— Да, но мы же были семьей.
— А мы и рассматриваем человечество как одну семью.
— Извините меня, мистер Гомос, — но ведь это же ерунда какая-то. Нельзя иметь родственных чувств без любви, а вряд ли возможно любить посторонних людей. Конечно, разговоры насчет ближних и тому подобное — это очень хорошо… — Она осеклась, словно вдруг смутно припомнила, кто, собственно, первый затеял этот разговор, но затем продолжала: — Конечно, я воспринимаю это, как сущность нашей веры и ее духовную основу, никто не станет возражать против этого, но что я хотела сказать — у вас, по всей вероятности, постоянно случаются ужасающие ссоры.
Она попыталась сделать вид, что слова ее следовало понимать именно так, и он пошел ей навстречу.
— Да, у нас бывают ссоры. А разве у вас дома не бывало их?
— О, мы иногда устраивали грандиозные потасовки.
Мы с Мэйкли не могли удержаться от смеха, услышав ее чистосердечное признание. Альтрурец сохранил серьезность:
— Но, поскольку вы жили одинаково, вы знали друг друга и, следовательно, быстро мирились.

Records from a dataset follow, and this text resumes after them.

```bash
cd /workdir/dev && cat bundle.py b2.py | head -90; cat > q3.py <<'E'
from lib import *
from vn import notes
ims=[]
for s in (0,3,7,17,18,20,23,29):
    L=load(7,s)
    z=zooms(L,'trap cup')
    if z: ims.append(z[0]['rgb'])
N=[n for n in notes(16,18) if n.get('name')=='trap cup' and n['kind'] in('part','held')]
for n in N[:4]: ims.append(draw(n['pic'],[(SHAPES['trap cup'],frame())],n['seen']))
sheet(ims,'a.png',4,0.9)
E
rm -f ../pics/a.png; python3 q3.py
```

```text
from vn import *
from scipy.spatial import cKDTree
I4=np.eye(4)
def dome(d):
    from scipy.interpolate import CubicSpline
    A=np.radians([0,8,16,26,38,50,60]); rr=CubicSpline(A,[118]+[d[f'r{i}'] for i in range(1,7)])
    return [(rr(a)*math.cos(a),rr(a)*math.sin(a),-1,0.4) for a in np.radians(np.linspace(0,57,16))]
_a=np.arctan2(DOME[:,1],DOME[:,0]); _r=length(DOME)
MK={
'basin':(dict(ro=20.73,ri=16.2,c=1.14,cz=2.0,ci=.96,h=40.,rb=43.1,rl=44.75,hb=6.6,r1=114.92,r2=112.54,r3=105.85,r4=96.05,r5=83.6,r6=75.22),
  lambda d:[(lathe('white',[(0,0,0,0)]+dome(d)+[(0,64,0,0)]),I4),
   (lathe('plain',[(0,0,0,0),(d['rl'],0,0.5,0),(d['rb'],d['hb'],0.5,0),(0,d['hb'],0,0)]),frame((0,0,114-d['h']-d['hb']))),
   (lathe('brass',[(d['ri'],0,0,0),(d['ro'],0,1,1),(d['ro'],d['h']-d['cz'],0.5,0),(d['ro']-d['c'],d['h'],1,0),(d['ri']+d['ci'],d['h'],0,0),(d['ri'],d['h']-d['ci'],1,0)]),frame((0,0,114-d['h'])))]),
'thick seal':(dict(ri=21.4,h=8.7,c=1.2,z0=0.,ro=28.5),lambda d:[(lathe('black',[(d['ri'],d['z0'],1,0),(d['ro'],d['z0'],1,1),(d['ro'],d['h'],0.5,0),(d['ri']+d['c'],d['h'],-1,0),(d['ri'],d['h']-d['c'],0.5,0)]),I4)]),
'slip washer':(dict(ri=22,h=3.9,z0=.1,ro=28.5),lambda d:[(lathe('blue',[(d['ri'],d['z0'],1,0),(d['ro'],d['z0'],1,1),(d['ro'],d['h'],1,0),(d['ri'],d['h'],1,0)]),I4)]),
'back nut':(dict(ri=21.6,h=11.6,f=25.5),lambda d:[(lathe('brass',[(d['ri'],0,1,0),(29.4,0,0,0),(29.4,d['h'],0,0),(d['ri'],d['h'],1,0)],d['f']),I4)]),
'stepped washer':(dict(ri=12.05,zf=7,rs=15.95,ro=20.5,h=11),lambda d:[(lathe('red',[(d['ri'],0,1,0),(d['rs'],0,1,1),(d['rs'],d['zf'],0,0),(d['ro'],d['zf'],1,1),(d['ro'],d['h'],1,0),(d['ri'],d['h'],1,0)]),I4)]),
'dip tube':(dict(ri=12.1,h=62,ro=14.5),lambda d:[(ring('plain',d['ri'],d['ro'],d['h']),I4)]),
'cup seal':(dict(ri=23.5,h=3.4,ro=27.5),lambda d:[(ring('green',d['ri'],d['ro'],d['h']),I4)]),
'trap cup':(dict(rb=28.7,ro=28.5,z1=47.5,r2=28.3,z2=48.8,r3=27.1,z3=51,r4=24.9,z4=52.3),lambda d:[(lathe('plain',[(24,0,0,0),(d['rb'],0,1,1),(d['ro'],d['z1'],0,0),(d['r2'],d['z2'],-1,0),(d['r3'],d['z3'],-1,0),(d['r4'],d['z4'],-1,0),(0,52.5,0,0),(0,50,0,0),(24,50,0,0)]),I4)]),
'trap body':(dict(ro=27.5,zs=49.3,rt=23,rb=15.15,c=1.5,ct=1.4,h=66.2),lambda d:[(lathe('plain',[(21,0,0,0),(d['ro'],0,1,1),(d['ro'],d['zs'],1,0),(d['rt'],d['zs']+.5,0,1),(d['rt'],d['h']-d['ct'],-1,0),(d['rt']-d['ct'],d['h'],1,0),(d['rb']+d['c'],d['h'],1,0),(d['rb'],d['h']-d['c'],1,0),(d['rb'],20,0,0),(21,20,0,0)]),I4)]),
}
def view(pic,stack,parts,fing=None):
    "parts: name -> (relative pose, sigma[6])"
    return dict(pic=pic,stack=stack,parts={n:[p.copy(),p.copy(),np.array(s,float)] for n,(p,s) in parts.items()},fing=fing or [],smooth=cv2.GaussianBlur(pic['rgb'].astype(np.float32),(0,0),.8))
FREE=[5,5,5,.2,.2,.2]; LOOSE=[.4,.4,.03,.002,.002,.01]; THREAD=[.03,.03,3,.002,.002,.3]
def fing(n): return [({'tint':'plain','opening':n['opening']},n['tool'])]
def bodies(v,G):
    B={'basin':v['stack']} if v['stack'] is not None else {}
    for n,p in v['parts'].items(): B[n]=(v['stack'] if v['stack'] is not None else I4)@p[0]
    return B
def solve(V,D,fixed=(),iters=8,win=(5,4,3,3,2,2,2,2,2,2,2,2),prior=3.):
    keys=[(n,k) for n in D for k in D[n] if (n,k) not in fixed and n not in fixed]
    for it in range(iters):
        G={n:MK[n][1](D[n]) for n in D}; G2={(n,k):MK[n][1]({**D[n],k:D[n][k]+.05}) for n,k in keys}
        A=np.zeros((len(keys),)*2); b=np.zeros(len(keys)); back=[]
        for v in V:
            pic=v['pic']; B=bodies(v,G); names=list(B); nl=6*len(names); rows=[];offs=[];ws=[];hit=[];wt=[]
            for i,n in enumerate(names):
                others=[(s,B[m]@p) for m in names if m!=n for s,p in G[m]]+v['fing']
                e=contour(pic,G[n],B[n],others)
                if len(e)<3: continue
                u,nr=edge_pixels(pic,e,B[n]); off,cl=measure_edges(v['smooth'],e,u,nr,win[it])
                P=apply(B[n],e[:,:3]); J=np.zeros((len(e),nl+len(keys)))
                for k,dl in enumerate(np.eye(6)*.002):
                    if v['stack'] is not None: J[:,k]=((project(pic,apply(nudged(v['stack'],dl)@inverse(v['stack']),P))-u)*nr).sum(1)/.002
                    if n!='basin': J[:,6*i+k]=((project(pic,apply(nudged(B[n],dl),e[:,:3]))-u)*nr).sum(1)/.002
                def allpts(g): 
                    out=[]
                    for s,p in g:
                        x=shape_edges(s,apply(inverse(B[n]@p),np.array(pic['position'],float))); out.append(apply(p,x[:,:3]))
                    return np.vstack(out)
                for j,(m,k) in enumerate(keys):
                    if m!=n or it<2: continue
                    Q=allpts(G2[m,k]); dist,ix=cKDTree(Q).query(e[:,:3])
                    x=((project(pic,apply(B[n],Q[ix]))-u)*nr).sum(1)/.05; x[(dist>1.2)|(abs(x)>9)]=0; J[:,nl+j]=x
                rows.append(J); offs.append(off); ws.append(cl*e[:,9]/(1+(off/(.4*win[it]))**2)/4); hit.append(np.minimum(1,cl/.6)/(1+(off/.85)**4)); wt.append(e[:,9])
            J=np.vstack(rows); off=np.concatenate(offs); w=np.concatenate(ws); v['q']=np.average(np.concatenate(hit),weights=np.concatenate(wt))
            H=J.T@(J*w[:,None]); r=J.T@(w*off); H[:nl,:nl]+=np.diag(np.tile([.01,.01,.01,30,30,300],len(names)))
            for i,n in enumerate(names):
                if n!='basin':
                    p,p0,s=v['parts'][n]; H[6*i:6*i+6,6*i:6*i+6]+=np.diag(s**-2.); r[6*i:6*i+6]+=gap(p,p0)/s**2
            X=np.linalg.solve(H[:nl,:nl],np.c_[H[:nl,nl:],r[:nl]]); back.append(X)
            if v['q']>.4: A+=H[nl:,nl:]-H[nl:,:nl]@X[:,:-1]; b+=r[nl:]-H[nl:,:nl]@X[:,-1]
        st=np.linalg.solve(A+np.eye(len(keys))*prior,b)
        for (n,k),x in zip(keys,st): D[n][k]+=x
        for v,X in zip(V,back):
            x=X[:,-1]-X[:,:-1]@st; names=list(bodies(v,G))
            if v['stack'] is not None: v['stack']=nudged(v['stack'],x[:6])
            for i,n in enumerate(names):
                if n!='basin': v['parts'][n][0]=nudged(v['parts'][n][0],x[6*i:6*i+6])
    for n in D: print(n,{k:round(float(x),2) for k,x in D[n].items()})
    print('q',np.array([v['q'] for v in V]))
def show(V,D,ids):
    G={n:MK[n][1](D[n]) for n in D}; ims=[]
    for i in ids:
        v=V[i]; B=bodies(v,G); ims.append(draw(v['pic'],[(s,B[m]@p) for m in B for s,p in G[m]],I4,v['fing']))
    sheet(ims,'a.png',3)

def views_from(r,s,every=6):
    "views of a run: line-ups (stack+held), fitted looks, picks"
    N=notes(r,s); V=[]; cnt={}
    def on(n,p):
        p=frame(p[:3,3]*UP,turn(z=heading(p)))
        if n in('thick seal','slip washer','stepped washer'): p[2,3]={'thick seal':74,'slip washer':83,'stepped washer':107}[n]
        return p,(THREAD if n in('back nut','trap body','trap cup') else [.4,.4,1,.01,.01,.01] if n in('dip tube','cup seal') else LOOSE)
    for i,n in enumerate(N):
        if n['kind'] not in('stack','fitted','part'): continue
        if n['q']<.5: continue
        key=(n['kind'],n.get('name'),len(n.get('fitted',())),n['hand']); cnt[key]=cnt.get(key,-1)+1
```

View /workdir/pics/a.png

То же самое и у нас, в нашей одной большой семье.
Идея одной большой семьи приводила миссис Мэйкли все в более и более веселое настроение: она хохотала прямо до упаду.
— Простите меня, пожалуйста, — наконец выговорила она сквозь смех. — Но я просто представить себе этого не могу. Нет, это слишком нелепо. Только представить себе обычную семейную перепалку, помноженную на население целого континента! Значит, вы находитесь в состоянии непрерывного скандала. У вас никогда не бывает мира. Нет, это хуже, куда хуже, чем у нас.
— Но, сударыня, — начал он, — вы полагаете, что наша семья состоит из людей, отстаивающих каждый свои личные интересы, что присуще вашей цивилизации. Тогда как на деле…
— Нет, нет, не говорите — я знаю человеческую натуру, мистер Гомос. — Миссис Мэйкли вдруг вскочила и протянула ему руку. — Спокойной ночи! — мило пожелала она и, опершись на руку мужа, пошла прочь от нас, но по дороге обернулась и кивнула с веселым торжеством во взгляде.
Альтрурец повернулся ко мне с живым интересом:
— Неужели ваша система не предусматривает никаких мер для того, чтобы заставить наконец низшие классы осознать страдания и жертвы, на которые идут ради них высшие классы? Неужели вы не собираетесь ничего предпринимать, чтобы свести их вместе, дать им возможность понять друг друга и полюбить?
— Этим вечером, во всяком случае, нет, — ответил я, отбрасывая прочь окурок сигары. — Лично я иду спать. А вы?
— Пока нет.
— Что ж, спокойной ночи! Вы уверены, что найдете свой номер?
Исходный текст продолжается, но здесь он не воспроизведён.